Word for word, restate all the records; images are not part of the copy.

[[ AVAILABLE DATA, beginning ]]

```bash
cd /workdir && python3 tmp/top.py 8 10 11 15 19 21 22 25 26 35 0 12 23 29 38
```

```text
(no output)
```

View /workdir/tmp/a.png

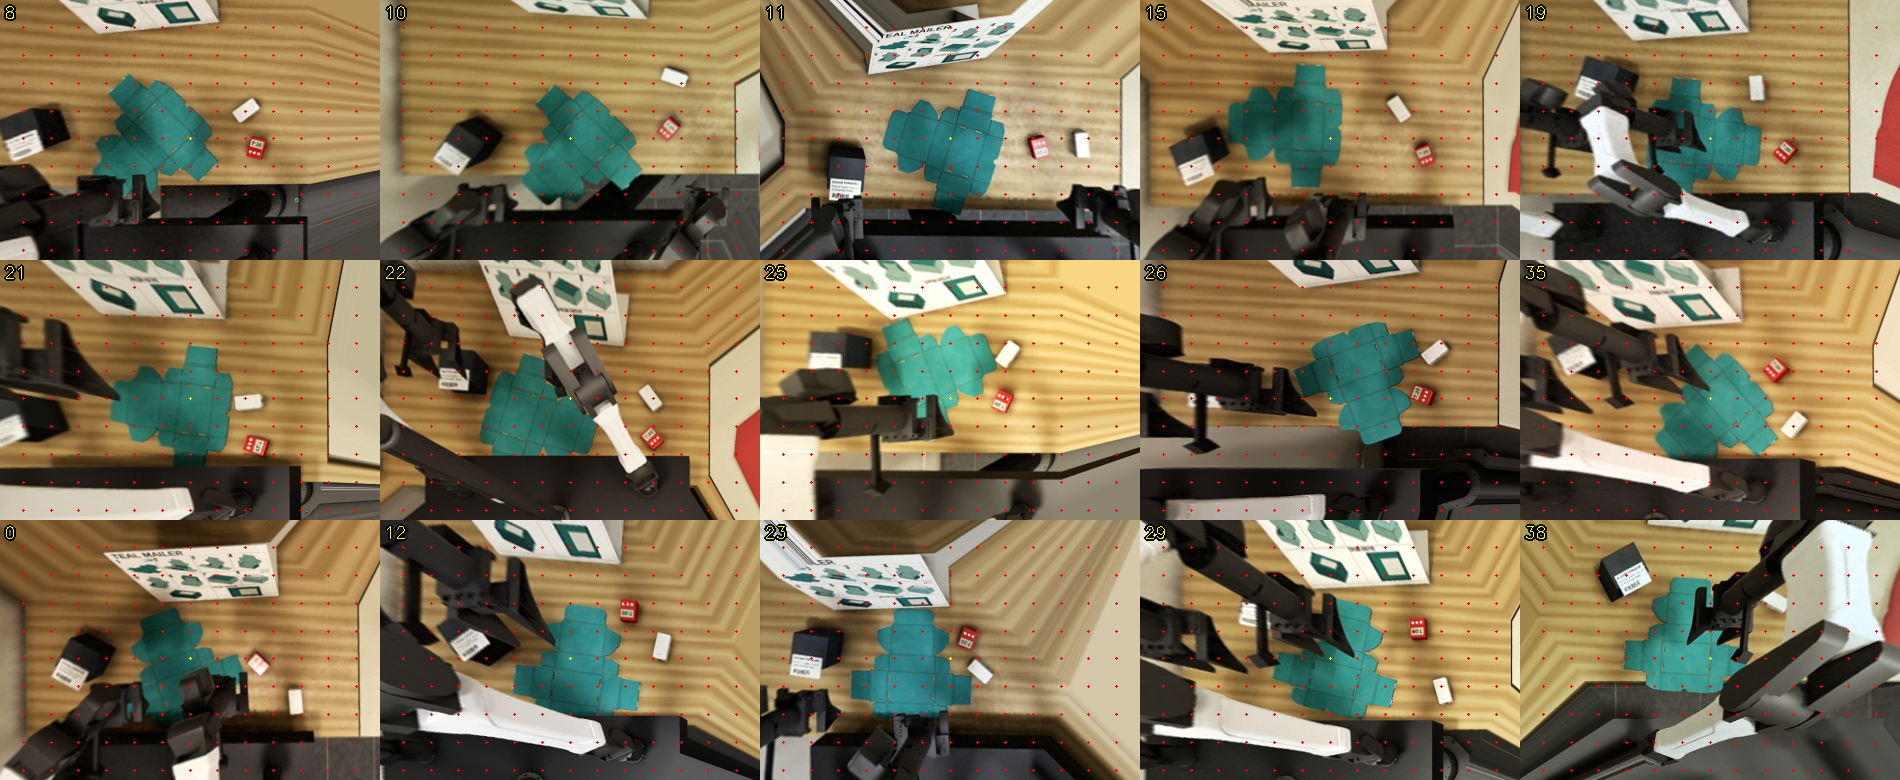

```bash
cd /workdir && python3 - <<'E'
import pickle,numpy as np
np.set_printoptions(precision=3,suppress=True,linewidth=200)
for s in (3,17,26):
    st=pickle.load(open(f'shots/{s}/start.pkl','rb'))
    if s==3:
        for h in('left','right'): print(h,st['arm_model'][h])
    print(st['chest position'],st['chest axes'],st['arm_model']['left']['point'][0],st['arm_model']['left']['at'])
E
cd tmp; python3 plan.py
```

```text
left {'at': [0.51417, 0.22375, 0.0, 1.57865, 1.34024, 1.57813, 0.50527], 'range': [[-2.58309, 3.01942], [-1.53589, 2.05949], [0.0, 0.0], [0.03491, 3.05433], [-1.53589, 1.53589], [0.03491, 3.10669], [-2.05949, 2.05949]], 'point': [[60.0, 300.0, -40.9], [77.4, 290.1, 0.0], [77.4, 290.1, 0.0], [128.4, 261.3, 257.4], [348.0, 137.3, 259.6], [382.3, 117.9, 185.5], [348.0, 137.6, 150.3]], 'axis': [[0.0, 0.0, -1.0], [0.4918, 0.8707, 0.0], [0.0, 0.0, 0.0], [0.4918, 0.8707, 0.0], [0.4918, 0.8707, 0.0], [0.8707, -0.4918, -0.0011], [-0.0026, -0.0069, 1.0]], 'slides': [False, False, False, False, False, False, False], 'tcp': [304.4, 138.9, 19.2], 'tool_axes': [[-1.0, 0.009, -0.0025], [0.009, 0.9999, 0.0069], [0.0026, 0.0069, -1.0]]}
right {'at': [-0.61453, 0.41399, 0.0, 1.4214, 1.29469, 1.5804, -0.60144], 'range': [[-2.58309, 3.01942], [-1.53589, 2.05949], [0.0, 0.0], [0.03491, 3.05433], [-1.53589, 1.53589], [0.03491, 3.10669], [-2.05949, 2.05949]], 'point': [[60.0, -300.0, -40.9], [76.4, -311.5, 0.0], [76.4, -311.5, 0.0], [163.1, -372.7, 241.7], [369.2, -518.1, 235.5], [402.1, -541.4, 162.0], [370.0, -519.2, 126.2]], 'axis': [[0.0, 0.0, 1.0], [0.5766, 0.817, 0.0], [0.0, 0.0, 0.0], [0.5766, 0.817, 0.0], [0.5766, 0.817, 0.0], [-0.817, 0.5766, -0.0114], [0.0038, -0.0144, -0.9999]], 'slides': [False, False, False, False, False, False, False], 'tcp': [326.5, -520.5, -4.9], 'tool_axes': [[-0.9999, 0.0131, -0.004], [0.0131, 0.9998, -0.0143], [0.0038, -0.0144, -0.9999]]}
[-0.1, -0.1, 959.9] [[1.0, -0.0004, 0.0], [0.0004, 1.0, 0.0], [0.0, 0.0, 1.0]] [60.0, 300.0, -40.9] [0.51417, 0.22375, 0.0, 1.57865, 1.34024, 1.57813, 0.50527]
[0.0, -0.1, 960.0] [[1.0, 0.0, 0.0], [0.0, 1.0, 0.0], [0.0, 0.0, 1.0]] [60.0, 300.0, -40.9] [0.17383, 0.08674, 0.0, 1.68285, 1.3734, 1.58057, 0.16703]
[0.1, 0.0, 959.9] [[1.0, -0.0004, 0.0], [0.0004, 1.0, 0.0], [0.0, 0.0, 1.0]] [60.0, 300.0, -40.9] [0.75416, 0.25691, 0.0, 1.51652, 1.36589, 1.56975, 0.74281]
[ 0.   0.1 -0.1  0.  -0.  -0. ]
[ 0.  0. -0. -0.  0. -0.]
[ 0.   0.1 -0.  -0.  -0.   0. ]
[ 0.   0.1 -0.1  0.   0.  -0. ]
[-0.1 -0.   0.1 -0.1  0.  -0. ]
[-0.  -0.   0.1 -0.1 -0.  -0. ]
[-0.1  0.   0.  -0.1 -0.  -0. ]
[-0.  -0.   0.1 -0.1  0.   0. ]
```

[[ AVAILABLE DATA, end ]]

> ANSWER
```bash
cd /workdir && python3 tmp/top.py 8 10 11 15 19 21 22 25 26 35 0 12 23 29 38
```

```text
(no output)
```

View /workdir/tmp/a.png


```bash
cd /workdir && python3 - <<'E'
import pickle,numpy as np
np.set_printoptions(precision=3,suppress=True,linewidth=200)
for s in (3,17,26):
    st=pickle.load(open(f'shots/{s}/start.pkl','rb'))
    if s==3:
        for h in('left','right'): print(h,st['arm_model'][h])
    print(st['chest position'],st['chest axes'],st['arm_model']['left']['point'][0],st['arm_model']['left']['at'])
E
cd tmp; python3 plan.py
```

```text
left {'at': [0.51417, 0.22375, 0.0, 1.57865, 1.34024, 1.57813, 0.50527], 'range': [[-2.58309, 3.01942], [-1.53589, 2.05949], [0.0, 0.0], [0.03491, 3.05433], [-1.53589, 1.53589], [0.03491, 3.10669], [-2.05949, 2.05949]], 'point': [[60.0, 300.0, -40.9], [77.4, 290.1, 0.0], [77.4, 290.1, 0.0], [128.4, 261.3, 257.4], [348.0, 137.3, 259.6], [382.3, 117.9, 185.5], [348.0, 137.6, 150.3]], 'axis': [[0.0, 0.0, -1.0], [0.4918, 0.8707, 0.0], [0.0, 0.0, 0.0], [0.4918, 0.8707, 0.0], [0.4918, 0.8707, 0.0], [0.8707, -0.4918, -0.0011], [-0.0026, -0.0069, 1.0]], 'slides': [False, False, False, False, False, False, False], 'tcp': [304.4, 138.9, 19.2], 'tool_axes': [[-1.0, 0.009, -0.0025], [0.009, 0.9999, 0.0069], [0.0026, 0.0069, -1.0]]}
right {'at': [-0.61453, 0.41399, 0.0, 1.4214, 1.29469, 1.5804, -0.60144], 'range': [[-2.58309, 3.01942], [-1.53589, 2.05949], [0.0, 0.0], [0.03491, 3.05433], [-1.53589, 1.53589], [0.03491, 3.10669], [-2.05949, 2.05949]], 'point': [[60.0, -300.0, -40.9], [76.4, -311.5, 0.0], [76.4, -311.5, 0.0], [163.1, -372.7, 241.7], [369.2, -518.1, 235.5], [402.1, -541.4, 162.0], [370.0, -519.2, 126.2]], 'axis': [[0.0, 0.0, 1.0], [0.5766, 0.817, 0.0], [0.0, 0.0, 0.0], [0.5766, 0.817, 0.0], [0.5766, 0.817, 0.0], [-0.817, 0.5766, -0.0114], [0.0038, -0.0144, -0.9999]], 'slides': [False, False, False, False, False, False, False], 'tcp': [326.5, -520.5, -4.9], 'tool_axes': [[-0.9999, 0.0131, -0.004], [0.0131, 0.9998, -0.0143], [0.0038, -0.0144, -0.9999]]}
[-0.1, -0.1, 959.9] [[1.0, -0.0004, 0.0], [0.0004, 1.0, 0.0], [0.0, 0.0, 1.0]] [60.0, 300.0, -40.9] [0.51417, 0.22375, 0.0, 1.57865, 1.34024, 1.57813, 0.50527]
[0.0, -0.1, 960.0] [[1.0, 0.0, 0.0], [0.0, 1.0, 0.0], [0.0, 0.0, 1.0]] [60.0, 300.0, -40.9] [0.17383, 0.08674, 0.0, 1.68285, 1.3734, 1.58057, 0.16703]
[0.1, 0.0, 959.9] [[1.0, -0.0004, 0.0], [0.0004, 1.0, 0.0], [0.0, 0.0, 1.0]] [60.0, 300.0, -40.9] [0.75416, 0.25691, 0.0, 1.51652, 1.36589, 1.56975, 0.74281]
[ 0.   0.1 -0.1  0.  -0.  -0. ]
[ 0.  0. -0. -0.  0. -0.]
[ 0.   0.1 -0.  -0.  -0.   0. ]
[ 0.   0.1 -0.1  0.   0.  -0. ]
[-0.1 -0.   0.1 -0.1  0.  -0. ]
[-0.  -0.   0.1 -0.1 -0.  -0. ]
[-0.1  0.   0.  -0.1 -0.  -0. ]
[-0.  -0.   0.1 -0.1  0.   0. ]
```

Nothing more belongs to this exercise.